1) Thanksgiving with the family in Omaha was a great escape. I got to spend good time with the family, eat way too much food (including my favorite, Maria’s, above) and learn how to lose lots of money playing poker. We also took a stab at shopping Black Friday, and managed to score some great deals. As holidays always seem to do, it served as a nice escape from the medical drama.

2) After Thanksgiving I moved into Week #3 on my chemo cycle which is when my blood counts would drop the most. I definitely started feeling it… worn out by the time I dragged myself home from work every day. But I survived!

3) Week #4 started with my second infusion of Avastin for that cycle. Not really much to report on it… so far those infusions are pretty straight forward. I go in for blood work, get the results, if the results are good, we go on with the infusion. Let’s just hope they keep moving so smoothly.

4) The second half of that week I was off to Houston for my monthly checkup/MRI. The weather had just turned to sh!t in Minneapolis, so I was sort of excited to escape. And as you can see below, Houston hasn’t dealt with much of a fall yet, and certainly no winter. It was “cool” at best, but everyone in the city was in a panic about how cold it was. My hoodie kept me happy.

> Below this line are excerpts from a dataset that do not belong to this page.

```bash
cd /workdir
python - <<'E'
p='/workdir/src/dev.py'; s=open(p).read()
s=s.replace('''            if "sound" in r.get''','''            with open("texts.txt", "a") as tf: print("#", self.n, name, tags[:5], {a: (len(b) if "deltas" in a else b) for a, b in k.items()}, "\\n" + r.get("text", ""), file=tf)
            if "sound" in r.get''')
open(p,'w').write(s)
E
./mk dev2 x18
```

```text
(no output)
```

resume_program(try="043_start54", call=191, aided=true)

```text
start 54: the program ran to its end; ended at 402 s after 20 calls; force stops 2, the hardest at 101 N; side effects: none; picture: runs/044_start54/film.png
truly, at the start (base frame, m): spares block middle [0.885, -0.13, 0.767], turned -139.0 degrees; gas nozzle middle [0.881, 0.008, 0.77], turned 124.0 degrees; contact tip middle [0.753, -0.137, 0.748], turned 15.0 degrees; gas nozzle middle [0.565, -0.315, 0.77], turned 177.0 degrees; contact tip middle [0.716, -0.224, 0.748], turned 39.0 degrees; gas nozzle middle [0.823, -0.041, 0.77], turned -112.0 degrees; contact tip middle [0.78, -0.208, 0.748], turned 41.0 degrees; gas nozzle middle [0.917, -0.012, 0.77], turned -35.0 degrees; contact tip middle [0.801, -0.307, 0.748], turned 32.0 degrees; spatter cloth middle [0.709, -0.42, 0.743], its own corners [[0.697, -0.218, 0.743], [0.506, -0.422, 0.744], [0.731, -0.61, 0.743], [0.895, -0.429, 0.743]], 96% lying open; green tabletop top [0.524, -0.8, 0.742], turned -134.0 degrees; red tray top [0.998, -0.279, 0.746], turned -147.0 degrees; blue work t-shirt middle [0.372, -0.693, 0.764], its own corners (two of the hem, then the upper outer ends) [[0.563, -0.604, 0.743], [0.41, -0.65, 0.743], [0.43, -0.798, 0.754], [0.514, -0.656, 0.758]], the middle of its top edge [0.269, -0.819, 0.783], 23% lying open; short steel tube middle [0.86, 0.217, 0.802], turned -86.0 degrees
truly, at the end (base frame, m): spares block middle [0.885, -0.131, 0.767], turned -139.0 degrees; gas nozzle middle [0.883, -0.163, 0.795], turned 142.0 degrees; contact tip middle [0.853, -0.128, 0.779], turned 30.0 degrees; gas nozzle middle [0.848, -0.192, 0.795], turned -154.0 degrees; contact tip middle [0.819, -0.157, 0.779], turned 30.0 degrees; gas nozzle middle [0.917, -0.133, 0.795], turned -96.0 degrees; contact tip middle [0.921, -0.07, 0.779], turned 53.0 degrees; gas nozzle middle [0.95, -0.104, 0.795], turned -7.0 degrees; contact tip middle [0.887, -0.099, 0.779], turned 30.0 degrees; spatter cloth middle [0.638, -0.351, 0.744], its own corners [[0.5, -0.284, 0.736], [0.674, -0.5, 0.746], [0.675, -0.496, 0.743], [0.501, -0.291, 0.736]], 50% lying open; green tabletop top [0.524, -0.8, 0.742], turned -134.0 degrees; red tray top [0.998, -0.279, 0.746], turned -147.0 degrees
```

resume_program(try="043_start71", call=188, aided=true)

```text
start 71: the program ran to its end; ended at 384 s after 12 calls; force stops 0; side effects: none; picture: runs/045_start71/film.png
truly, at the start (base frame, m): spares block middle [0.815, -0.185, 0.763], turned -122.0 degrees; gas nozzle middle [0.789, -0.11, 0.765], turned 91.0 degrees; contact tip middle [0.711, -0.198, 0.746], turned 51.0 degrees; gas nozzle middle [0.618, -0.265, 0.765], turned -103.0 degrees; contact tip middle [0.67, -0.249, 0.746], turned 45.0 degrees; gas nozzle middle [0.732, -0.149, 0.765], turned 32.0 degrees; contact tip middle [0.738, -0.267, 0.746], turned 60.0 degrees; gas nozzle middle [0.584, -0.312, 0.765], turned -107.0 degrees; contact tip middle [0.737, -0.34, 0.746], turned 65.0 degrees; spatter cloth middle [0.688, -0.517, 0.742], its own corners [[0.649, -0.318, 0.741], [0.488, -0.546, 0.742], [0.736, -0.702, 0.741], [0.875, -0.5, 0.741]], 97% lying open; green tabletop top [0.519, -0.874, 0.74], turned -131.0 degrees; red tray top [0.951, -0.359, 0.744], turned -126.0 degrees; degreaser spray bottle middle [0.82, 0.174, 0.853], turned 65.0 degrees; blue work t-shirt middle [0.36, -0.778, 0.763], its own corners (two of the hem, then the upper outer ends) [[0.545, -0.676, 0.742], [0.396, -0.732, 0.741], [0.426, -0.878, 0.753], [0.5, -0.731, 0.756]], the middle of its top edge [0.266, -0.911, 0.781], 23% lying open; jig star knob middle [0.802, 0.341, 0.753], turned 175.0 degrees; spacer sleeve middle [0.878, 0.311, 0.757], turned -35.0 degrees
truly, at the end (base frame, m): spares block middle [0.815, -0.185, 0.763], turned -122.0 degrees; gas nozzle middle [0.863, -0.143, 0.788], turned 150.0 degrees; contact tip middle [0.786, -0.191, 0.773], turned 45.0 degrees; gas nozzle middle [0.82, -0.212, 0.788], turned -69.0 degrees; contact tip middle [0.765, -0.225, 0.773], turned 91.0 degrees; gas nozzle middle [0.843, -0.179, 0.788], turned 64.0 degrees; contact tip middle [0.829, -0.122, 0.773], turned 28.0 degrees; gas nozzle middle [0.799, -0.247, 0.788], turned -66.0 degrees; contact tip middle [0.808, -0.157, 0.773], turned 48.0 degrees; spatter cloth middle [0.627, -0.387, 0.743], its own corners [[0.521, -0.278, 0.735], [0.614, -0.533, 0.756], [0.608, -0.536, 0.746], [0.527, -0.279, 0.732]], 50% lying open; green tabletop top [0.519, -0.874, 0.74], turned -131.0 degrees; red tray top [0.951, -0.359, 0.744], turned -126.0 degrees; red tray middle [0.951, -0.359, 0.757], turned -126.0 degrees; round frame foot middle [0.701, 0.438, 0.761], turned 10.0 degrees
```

The trip was crammed pretty tightly with tests. Blood work, an EEG and MRI, followed by appointments with Drs. Slopis and Wolff. I flew down expecting a continued report on the existing cancer, and not expecting much change. So when I finally got to meet with Dr. Wolff, it came as a great surprise to me to see him leap into the room with a huge smile on his face. He was like a kid on Christmas as he exclaimed that brightness of the tumors on the MRI were already much more faded. And he pulled both of them up to prove it. They definitely look noticeably different and I was very excited to see it. They’re also not showing any additional signs of growth, which is equally wonderful. And while it’s way too early to tell much of anything, I’ll use this as a good sign and hope it continues.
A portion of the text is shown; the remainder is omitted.